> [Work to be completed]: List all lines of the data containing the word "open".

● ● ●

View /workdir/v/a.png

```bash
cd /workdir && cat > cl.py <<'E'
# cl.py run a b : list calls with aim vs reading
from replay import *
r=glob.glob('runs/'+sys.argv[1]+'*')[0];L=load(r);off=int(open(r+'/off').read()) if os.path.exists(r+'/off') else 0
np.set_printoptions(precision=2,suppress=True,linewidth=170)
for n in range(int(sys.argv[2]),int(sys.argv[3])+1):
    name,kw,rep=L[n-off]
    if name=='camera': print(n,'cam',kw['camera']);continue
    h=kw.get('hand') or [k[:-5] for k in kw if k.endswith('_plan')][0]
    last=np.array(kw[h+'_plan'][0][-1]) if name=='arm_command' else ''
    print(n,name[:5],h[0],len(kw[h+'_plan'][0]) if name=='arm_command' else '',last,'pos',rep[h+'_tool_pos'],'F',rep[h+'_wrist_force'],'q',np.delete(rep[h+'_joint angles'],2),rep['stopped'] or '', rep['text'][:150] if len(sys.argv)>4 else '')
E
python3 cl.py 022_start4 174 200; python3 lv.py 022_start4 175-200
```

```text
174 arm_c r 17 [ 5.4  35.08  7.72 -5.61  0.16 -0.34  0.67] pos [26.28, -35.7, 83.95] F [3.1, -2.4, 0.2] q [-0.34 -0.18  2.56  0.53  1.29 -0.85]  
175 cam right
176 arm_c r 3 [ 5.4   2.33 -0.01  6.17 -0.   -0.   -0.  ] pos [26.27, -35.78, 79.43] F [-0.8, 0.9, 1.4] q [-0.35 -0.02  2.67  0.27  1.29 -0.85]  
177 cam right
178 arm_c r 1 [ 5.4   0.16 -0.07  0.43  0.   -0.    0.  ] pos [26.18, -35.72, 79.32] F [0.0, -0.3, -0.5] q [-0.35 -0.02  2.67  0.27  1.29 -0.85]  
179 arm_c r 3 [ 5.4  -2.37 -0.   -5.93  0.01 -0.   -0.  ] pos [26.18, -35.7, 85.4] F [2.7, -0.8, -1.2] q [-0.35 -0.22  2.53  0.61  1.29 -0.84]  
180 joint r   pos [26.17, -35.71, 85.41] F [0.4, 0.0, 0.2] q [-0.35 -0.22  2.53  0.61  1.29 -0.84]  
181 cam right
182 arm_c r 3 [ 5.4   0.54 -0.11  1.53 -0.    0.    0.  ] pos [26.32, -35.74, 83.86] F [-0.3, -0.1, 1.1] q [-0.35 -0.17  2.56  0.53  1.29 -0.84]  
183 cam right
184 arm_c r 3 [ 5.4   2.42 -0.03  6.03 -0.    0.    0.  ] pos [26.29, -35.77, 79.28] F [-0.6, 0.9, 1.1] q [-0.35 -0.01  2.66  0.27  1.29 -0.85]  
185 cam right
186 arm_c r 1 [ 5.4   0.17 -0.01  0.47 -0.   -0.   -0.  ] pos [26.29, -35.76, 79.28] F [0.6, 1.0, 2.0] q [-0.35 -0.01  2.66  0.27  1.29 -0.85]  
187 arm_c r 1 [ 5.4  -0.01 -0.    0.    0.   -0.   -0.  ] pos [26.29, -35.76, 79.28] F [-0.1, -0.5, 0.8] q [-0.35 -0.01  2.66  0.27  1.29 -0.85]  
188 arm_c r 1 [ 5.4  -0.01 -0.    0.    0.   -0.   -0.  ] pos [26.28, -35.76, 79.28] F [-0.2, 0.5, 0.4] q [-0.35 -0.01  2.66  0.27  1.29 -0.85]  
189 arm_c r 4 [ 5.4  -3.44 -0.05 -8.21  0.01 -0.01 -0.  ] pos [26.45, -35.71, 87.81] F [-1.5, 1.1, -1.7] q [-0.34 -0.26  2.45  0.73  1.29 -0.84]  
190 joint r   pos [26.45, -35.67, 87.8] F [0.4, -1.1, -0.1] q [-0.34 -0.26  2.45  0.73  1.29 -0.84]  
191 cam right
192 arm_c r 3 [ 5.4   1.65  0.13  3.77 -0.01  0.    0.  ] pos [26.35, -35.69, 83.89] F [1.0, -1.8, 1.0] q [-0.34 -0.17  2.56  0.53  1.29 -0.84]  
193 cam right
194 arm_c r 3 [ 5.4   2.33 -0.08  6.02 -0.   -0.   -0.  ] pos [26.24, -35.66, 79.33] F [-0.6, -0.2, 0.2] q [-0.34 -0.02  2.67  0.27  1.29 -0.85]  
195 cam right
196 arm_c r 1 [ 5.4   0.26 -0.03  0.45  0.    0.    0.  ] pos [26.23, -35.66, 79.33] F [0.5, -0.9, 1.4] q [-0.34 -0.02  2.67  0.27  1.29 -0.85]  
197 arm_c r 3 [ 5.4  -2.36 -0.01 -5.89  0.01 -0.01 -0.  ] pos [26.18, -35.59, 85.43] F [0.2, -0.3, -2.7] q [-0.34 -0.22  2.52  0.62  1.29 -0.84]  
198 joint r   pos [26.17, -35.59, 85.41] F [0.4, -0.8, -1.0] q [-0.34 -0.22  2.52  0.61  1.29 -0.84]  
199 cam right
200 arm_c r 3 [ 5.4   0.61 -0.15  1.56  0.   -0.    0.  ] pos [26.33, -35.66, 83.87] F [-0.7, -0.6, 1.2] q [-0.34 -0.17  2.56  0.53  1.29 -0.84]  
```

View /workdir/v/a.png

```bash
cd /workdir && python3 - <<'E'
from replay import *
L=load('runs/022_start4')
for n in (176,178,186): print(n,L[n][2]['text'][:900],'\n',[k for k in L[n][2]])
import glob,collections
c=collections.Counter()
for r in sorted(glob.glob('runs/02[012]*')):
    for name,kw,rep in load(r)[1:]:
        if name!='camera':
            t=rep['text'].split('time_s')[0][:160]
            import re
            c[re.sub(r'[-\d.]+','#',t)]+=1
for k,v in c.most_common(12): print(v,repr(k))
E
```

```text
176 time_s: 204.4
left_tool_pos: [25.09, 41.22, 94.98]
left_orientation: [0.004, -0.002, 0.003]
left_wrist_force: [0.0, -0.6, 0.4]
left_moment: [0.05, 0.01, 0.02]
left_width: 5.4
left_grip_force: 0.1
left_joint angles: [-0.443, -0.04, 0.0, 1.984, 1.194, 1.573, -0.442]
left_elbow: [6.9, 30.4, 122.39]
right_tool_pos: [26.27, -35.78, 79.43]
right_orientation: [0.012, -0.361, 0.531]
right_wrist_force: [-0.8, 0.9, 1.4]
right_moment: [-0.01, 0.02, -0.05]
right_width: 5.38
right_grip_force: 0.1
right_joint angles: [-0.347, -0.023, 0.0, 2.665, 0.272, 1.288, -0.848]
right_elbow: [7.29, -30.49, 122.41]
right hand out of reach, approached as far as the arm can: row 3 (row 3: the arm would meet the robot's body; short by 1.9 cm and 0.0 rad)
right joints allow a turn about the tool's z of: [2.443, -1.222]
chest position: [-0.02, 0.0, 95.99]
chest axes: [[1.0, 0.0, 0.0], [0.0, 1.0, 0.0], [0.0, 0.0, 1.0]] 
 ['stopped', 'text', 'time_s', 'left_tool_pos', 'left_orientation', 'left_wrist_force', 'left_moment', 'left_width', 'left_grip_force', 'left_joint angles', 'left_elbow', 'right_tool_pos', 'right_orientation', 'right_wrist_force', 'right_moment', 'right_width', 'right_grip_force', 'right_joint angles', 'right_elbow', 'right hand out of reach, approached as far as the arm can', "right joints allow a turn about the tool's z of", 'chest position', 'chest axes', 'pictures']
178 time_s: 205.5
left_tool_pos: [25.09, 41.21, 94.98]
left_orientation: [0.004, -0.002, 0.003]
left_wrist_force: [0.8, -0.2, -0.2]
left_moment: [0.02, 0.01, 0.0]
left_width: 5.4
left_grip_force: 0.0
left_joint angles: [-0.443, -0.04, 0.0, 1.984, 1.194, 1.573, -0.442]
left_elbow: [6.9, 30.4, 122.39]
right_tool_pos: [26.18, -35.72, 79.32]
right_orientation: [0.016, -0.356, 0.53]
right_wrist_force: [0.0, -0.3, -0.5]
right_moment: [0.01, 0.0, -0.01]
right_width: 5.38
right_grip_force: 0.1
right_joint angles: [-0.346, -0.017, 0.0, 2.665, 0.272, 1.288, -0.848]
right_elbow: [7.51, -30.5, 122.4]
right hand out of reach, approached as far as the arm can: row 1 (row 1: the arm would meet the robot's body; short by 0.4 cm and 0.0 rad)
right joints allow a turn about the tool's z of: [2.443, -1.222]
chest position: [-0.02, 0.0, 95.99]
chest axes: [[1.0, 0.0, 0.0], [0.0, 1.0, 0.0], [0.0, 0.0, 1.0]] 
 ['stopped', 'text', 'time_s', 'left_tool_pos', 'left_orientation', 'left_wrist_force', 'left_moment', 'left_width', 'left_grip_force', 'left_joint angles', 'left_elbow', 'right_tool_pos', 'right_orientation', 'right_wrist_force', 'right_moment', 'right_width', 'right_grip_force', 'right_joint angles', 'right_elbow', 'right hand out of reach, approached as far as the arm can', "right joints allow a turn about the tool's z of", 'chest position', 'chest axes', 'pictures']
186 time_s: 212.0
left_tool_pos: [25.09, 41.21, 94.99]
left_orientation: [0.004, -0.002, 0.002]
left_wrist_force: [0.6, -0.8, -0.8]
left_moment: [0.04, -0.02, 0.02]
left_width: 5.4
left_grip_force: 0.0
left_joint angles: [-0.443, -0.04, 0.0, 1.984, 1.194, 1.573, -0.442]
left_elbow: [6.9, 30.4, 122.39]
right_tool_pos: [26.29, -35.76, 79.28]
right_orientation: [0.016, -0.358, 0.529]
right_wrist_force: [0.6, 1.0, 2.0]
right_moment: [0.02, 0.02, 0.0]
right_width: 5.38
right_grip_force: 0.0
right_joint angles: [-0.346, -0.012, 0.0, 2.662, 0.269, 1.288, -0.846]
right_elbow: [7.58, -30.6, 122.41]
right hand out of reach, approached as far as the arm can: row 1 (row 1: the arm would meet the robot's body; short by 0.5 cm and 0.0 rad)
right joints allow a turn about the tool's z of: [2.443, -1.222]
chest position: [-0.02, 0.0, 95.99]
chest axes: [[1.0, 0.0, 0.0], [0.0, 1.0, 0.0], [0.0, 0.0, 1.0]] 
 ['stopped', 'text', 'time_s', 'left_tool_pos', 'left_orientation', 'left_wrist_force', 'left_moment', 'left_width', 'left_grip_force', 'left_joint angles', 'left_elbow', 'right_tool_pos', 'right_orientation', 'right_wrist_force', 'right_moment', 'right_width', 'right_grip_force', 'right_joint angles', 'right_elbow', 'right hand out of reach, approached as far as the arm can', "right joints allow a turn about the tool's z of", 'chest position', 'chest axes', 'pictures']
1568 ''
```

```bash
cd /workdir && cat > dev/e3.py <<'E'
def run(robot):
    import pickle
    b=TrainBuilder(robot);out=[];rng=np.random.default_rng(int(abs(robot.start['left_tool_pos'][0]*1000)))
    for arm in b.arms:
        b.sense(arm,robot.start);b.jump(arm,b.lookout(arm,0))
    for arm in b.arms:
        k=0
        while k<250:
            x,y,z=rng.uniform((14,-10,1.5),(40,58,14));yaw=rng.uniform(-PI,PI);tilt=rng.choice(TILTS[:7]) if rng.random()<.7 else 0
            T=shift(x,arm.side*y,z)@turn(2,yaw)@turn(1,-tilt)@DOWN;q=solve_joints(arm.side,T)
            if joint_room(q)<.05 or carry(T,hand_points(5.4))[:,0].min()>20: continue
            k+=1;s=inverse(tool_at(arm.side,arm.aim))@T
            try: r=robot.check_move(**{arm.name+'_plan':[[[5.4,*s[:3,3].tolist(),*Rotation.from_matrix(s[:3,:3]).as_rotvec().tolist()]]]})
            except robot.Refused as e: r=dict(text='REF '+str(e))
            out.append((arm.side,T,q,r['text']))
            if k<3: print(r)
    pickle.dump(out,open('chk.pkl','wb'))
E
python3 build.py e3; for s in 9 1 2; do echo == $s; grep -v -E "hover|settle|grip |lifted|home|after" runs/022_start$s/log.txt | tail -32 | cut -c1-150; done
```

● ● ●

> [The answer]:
r=glob.glob('runs/'+sys.argv[1]+'*')[0];L=load(r);off=int(open(r+'/off').read()) if os.path.exists(r+'/off') else 0
    pickle.dump(out,open('chk.pkl','wb'))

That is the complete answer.